By: Uncovered Staff

The Charley Project Map and Meaghan Good

What is The Charley Project? Before we dive into the website and its creator, Meagan Good, let’s start with a quick background into missing persons reports in the United States to get an understanding of why websites like Meaghan’s exist. 

The National Missing and Unidentified Persons (NamUS) database reports that more than 600,000 people go missing in the United States every year. While many are located quickly—often alive and unharmed—thousands remain missing, relying on law enforcement and media to dedicate available resources in order to raise awareness and conduct investigations aimed at finding those missing persons. 

Unfortunately, resources are limited, and many cases don’t garner the attention they deserve.

Since 1980, more than 200,000 cases of the missing and murdered have gone cold, and their likelihood of being solved increasingly depends on support from community members and advocates who can shine a light on them.

Uncovered knows this crisis all too well, which is why we’re using the power of the community to uncover answers and bring hope to the families of the missing or murdered.

We’re not alone in this mission.

If you’re a researcher that spends hours every day or every week on the internet looking for clues in cold cases, you’ve most definitely found yourself on The Charley Project’s website.

Since its inception in 2004, The Charley Project has made a name for itself as a phenomenal resource for the unsolved case. Have you ever wondered what the backstory is for the database?

What Is The Charley Project?

The Charley Project maintains a database of cold case profiles on more than 14,000 missing persons in the United States. In order to be eligible for a listing on The Charley Project’s website, a person must be missing for at least one year. While The Charley Project does not actively investigate cases, it seeks to raise awareness and provide publicity to cases of people who might otherwise be overlooked by mass media and/or law enforcement.

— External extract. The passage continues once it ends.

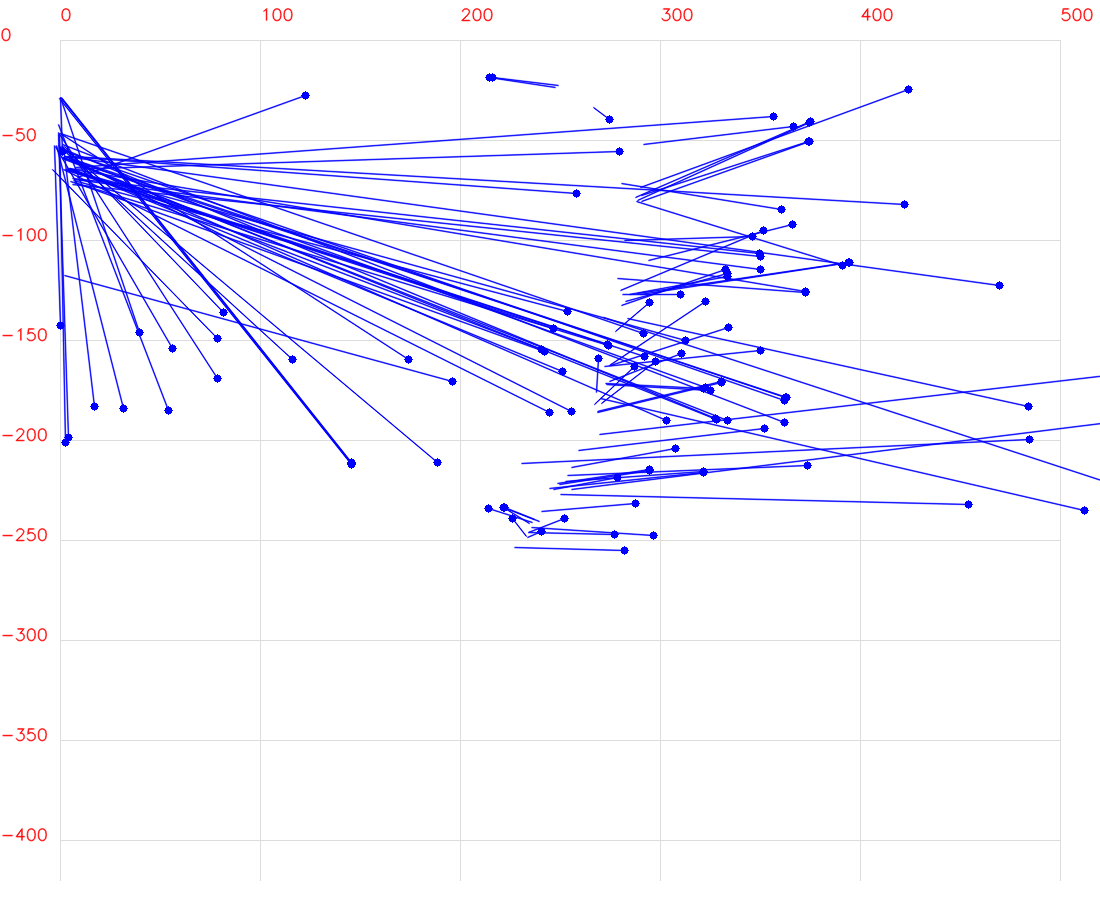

Why Is It Called The Charley Project?

Charles Brewster Ross, a four-year-old boy from Germantown, Pennsylvania, was nicknamed Charley. On July 1, 1874, he was abducted from his home. His family devoted their lives to finding him, searching all over the world and garnering international attention. Charley’s kidnapping was not the first in the United States, but it was one of the first to receive widespread publicity. Unfortunately, their search proved unsuccessful, and Charley remained lost forever. 

Today, there is no evidence of his fate, and his story is almost forgotten. It is possible that he died shortly after his disappearance or lived the rest of his life under a different identity with another family, unaware that he was missing. 

To keep Charley’s memory alive and honor all long-missing people in the country, Meaghan’s website was named after him.

Meet Meaghan Good

Meaghan Good grew up in a tiny Ohio town eleven miles from the nearest traffic light. Despite being in a small town with no personal experience with a missing loved one, Meaghan was incredibly empathetic, and became interested in missing persons in her teenage years. She’d spent hours falling down case rabbit holes.

The Charley Project was founded by Meaghan on October 12, 2004, shortly after Meaghan turned 19 years old.

After taking an interest in missing persons cases and striking up a friendship with Jennifer Marra (who founded the Missing Persons Cold Case Network, MPCCN), Meaghan assumed leadership of MPCCN when Jennifer resigned. Eventually, she re-launched it as The Charley Project in order to “… catalog as much information as possible about as many cases as possible into a database as a publicity / investigative aid for the public and law enforcement to help solve cases.”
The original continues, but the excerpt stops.